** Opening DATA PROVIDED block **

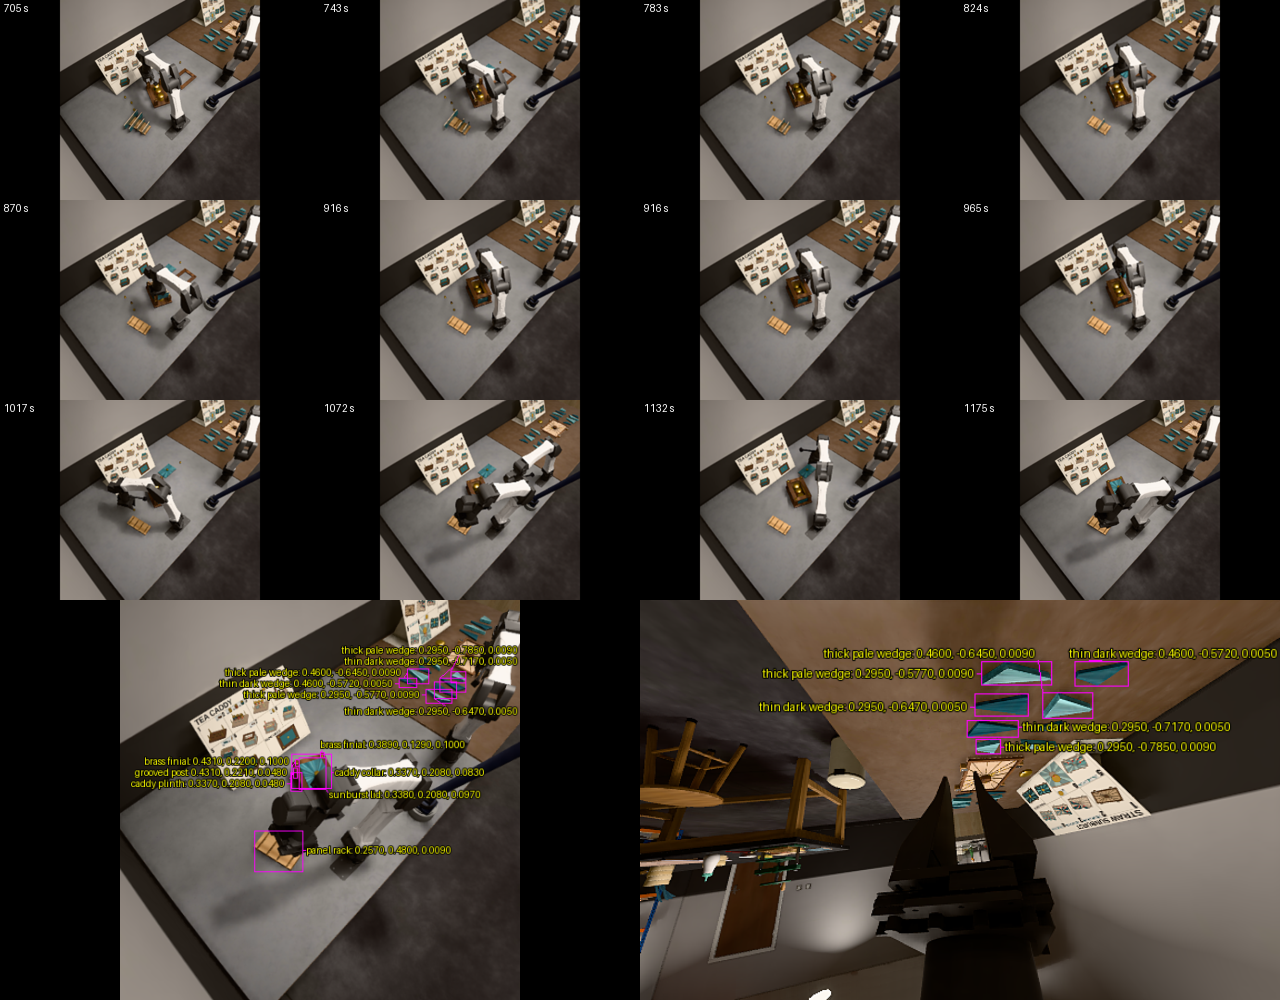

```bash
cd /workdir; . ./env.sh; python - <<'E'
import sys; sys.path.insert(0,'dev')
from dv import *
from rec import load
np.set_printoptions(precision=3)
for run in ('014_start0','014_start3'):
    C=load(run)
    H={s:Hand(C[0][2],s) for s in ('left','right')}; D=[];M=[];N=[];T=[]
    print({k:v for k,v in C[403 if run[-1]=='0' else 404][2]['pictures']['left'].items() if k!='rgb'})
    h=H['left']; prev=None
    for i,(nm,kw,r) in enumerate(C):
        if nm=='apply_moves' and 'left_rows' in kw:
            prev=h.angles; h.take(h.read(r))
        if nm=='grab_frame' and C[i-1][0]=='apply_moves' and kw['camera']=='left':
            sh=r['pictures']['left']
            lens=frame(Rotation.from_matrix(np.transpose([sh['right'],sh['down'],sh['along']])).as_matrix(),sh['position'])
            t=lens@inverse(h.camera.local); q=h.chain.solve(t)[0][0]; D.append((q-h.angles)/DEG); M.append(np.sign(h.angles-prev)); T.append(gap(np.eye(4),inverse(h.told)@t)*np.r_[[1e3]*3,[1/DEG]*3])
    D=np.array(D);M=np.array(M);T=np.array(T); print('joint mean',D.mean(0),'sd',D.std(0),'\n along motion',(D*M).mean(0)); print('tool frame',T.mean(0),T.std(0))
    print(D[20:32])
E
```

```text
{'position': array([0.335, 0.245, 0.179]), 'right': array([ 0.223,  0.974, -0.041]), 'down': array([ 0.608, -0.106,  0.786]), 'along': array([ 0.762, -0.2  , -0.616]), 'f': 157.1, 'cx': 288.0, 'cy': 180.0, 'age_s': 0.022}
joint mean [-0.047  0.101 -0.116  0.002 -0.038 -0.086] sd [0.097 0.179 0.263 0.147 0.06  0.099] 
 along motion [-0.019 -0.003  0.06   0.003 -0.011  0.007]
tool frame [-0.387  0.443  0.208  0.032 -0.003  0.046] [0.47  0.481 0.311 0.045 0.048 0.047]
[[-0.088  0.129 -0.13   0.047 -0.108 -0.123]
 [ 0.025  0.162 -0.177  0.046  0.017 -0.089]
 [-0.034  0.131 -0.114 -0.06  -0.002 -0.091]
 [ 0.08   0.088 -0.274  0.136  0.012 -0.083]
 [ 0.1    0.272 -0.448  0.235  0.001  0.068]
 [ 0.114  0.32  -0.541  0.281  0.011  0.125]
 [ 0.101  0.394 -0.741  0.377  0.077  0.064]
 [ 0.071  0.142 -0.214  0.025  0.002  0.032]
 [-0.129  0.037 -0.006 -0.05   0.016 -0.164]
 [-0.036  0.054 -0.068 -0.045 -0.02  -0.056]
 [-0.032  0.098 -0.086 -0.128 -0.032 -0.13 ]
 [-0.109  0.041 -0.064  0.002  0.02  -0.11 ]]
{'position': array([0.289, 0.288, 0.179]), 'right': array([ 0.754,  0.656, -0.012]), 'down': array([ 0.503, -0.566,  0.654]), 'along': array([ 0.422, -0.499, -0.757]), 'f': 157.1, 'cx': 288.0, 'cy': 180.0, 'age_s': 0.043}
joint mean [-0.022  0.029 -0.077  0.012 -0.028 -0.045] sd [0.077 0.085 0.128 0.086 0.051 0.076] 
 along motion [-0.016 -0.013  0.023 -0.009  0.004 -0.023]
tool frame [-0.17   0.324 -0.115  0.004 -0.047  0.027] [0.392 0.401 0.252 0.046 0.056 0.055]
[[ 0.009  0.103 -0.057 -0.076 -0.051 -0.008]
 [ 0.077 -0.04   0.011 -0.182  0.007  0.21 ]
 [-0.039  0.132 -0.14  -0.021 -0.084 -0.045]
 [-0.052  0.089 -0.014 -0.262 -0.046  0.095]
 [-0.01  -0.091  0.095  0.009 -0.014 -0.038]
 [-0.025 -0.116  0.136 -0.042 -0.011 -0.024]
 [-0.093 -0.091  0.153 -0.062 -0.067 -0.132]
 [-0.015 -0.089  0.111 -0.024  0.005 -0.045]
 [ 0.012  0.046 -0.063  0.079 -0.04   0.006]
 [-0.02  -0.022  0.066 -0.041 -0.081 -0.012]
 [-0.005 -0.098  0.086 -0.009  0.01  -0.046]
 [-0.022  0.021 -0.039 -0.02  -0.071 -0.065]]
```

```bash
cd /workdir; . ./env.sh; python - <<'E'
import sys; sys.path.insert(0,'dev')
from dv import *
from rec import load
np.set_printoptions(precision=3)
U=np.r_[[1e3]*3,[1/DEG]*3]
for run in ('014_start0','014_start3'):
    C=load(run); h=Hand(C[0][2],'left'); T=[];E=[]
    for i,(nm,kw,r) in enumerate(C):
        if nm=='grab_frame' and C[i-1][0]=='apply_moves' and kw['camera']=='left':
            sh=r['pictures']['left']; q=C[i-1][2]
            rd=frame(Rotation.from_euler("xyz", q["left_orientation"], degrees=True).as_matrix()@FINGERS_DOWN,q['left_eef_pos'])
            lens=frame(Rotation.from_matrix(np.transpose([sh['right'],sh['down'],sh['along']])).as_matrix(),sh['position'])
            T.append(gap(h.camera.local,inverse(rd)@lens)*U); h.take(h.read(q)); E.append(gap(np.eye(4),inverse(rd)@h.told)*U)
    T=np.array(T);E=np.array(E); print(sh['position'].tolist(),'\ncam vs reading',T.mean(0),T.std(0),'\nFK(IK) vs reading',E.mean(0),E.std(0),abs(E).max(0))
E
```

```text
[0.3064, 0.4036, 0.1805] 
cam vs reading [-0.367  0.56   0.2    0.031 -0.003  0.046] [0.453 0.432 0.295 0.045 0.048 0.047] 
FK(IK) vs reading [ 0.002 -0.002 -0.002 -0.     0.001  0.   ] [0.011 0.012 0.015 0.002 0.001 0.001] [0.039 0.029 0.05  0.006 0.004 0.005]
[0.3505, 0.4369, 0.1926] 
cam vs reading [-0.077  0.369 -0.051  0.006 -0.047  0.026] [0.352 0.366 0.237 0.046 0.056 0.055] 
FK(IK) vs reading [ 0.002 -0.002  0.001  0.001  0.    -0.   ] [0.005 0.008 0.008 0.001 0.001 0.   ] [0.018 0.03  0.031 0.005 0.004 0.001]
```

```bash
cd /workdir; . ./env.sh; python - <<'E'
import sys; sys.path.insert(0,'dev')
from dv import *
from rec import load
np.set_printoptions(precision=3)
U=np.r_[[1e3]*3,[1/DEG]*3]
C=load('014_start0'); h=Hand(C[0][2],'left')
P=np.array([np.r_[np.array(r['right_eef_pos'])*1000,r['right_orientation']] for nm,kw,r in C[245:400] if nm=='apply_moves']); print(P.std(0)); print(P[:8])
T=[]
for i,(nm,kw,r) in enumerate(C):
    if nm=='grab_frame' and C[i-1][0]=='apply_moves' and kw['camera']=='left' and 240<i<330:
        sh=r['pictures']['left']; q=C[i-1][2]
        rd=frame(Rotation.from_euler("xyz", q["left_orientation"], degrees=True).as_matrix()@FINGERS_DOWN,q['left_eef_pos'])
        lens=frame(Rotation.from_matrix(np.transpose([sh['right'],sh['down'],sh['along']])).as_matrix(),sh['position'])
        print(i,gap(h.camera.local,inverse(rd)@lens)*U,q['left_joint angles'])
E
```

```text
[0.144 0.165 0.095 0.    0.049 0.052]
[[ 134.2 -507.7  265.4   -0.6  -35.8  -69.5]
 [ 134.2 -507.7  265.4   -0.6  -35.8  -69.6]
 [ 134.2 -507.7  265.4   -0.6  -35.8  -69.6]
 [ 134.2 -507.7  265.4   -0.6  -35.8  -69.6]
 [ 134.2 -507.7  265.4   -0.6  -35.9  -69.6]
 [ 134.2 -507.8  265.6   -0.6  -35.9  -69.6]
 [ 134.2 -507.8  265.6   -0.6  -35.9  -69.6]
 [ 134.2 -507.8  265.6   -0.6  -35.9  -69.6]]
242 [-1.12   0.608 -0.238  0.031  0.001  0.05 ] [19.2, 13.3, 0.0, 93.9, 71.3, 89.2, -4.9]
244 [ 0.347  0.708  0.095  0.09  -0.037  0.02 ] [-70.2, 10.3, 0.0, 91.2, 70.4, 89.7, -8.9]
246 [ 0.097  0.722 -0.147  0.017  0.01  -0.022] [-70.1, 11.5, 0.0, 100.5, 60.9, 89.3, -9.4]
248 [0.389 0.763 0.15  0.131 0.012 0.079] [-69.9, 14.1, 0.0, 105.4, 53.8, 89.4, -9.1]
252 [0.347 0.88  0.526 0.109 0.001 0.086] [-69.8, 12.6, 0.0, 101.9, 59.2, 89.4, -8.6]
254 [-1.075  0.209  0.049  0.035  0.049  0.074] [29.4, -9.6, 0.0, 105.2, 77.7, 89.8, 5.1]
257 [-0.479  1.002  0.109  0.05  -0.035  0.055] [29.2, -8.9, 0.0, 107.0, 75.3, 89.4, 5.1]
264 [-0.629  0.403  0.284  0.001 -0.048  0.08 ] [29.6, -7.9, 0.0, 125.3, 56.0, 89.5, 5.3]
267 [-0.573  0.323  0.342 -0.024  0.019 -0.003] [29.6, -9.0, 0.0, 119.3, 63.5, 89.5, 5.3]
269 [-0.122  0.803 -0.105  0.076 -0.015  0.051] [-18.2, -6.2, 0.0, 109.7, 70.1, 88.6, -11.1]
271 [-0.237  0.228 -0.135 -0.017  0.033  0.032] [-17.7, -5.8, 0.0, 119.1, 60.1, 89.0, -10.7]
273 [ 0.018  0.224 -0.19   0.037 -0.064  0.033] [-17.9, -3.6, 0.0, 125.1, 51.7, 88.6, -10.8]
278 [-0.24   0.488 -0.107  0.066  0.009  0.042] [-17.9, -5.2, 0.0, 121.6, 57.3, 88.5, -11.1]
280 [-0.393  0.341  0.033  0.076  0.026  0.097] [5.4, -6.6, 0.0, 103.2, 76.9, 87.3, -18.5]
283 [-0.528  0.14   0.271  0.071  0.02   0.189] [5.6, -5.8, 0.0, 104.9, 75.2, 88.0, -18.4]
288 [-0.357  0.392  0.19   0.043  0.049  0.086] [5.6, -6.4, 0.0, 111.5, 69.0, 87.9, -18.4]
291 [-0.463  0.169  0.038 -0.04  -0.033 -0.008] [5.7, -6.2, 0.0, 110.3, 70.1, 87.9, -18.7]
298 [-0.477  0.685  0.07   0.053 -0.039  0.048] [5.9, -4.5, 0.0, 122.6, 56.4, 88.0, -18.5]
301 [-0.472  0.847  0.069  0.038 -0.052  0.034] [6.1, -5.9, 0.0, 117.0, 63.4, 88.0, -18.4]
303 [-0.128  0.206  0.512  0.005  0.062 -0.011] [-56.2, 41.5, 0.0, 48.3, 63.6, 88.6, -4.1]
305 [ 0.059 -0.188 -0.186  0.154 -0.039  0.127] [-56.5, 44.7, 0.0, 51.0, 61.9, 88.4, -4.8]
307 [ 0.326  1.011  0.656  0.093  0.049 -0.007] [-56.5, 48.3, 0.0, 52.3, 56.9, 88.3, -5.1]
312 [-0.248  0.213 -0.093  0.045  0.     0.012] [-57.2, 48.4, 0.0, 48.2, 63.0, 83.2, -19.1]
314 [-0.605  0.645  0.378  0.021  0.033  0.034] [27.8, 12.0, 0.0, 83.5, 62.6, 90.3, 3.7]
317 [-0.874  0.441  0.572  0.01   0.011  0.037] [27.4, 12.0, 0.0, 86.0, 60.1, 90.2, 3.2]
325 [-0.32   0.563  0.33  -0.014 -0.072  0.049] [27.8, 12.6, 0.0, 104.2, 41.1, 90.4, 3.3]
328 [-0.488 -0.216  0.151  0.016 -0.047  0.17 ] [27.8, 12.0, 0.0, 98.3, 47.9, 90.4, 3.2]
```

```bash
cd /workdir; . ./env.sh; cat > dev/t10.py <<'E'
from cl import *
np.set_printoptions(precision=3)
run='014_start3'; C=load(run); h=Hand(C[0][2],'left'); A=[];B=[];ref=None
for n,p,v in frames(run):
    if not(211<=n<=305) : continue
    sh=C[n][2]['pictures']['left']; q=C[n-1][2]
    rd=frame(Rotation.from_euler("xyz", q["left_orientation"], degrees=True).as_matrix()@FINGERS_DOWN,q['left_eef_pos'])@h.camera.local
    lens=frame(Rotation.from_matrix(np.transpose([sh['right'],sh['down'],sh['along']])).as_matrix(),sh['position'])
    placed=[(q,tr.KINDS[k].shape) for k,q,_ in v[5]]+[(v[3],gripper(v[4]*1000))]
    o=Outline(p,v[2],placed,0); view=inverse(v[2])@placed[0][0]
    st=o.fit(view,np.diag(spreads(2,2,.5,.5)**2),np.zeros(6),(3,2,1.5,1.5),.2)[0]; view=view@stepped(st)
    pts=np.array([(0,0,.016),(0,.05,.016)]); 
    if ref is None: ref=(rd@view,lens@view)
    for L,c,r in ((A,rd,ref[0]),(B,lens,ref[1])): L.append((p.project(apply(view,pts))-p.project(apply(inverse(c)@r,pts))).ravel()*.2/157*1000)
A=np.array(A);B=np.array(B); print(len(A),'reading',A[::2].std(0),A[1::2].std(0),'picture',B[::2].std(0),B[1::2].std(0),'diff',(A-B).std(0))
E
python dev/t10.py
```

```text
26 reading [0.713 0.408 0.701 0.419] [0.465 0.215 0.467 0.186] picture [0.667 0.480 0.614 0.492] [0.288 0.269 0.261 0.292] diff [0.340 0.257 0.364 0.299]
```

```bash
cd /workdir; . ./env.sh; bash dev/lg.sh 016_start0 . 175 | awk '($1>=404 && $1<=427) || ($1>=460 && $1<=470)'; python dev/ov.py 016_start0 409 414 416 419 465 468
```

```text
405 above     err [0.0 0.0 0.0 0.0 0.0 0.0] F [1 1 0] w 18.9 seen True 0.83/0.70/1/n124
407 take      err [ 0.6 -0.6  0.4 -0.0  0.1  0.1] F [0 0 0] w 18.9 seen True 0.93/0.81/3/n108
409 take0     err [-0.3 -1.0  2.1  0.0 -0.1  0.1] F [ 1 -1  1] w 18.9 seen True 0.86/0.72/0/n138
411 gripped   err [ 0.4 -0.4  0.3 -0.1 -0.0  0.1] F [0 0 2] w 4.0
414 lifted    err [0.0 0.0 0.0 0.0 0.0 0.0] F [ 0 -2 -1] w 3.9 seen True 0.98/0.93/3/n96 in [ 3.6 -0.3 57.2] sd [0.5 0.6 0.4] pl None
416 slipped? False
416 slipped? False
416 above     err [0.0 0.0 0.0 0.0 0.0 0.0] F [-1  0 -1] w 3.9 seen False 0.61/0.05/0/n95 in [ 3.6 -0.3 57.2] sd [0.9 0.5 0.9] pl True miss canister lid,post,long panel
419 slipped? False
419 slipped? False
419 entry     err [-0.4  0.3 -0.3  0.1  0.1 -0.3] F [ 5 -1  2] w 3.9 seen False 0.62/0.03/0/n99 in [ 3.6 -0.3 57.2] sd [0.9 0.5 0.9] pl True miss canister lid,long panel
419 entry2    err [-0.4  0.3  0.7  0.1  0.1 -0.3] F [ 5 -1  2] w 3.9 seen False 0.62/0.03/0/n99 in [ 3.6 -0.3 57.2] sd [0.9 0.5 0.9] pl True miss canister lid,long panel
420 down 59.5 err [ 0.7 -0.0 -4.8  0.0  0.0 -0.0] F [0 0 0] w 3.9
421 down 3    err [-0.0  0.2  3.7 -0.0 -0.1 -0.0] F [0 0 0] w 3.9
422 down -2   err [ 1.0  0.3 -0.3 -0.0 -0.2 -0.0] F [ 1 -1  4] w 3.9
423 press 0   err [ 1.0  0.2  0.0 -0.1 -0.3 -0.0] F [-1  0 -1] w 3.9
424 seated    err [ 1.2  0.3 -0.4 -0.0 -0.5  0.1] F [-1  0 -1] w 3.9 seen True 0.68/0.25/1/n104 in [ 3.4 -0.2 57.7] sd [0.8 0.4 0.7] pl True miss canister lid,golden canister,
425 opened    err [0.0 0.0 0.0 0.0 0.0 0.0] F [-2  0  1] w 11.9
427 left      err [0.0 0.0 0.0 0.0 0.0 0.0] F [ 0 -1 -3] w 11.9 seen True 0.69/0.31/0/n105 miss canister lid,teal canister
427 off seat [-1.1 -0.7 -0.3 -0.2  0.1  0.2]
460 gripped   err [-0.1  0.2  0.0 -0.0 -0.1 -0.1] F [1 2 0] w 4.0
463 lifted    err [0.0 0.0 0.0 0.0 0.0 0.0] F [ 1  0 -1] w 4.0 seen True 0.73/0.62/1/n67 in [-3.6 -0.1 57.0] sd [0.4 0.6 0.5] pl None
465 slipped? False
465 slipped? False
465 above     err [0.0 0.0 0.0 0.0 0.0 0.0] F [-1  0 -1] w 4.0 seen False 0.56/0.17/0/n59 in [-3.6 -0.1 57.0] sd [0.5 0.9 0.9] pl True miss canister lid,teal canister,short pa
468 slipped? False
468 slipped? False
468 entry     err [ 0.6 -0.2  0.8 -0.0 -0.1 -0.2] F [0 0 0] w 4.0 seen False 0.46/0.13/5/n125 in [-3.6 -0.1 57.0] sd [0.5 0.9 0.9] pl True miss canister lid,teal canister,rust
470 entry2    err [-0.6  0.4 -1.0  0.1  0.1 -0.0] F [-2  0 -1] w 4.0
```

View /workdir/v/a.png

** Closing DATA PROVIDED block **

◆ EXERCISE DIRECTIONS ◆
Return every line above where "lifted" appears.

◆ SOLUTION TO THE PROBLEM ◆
414 lifted    err [0.0 0.0 0.0 0.0 0.0 0.0] F [ 0 -2 -1] w 3.9 seen True 0.98/0.93/3/n96 in [ 3.6 -0.3 57.2] sd [0.5 0.6 0.4] pl None
463 lifted    err [0.0 0.0 0.0 0.0 0.0 0.0] F [ 1  0 -1] w 4.0 seen True 0.73/0.62/1/n67 in [-3.6 -0.1 57.0] sd [0.4 0.6 0.5] pl None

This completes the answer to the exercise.